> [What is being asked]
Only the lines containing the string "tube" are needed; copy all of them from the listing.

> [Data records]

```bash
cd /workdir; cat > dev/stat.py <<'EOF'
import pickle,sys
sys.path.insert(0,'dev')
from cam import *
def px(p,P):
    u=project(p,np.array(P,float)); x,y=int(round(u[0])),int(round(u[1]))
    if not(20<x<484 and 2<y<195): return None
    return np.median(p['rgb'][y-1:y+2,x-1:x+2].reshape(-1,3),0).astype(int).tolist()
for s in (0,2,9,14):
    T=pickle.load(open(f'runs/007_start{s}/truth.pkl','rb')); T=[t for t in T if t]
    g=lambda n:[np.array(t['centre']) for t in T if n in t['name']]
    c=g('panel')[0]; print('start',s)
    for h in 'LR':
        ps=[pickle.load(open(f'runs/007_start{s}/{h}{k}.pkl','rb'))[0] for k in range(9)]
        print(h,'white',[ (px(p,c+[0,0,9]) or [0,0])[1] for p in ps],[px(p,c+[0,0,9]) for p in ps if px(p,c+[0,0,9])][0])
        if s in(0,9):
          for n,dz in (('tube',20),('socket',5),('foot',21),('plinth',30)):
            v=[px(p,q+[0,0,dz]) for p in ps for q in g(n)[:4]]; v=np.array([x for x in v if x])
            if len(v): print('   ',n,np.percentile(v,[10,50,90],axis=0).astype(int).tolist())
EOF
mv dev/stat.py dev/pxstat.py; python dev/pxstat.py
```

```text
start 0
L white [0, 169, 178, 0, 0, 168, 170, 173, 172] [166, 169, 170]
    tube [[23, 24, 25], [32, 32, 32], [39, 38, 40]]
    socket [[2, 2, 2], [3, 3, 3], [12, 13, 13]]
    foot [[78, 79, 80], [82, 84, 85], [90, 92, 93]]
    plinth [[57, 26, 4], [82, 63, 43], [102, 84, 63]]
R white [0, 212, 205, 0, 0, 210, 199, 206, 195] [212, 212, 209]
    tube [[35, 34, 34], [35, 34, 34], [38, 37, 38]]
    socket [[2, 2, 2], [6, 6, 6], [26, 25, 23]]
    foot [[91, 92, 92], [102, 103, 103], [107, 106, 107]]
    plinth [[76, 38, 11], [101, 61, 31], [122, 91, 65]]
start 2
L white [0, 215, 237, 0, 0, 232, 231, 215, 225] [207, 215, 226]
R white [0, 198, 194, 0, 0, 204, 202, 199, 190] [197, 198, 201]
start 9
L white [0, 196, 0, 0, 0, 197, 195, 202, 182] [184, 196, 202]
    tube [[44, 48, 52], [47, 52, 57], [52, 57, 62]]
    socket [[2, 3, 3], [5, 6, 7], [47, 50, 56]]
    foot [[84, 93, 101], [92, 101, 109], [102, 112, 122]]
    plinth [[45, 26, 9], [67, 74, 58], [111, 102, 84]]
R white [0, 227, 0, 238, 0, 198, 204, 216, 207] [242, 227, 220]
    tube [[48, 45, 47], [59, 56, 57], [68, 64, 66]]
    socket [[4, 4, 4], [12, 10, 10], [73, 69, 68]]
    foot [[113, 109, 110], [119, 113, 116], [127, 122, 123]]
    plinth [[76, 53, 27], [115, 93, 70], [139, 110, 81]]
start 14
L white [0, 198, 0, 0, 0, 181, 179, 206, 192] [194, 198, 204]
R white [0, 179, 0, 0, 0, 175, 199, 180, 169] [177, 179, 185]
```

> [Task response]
          for n,dz in (('tube',20),('socket',5),('foot',21),('plinth',30)):
    tube [[23, 24, 25], [32, 32, 32], [39, 38, 40]]
    tube [[35, 34, 34], [35, 34, 34], [38, 37, 38]]
    tube [[44, 48, 52], [47, 52, 57], [52, 57, 62]]
    tube [[48, 45, 47], [59, 56, 57], [68, 64, 66]]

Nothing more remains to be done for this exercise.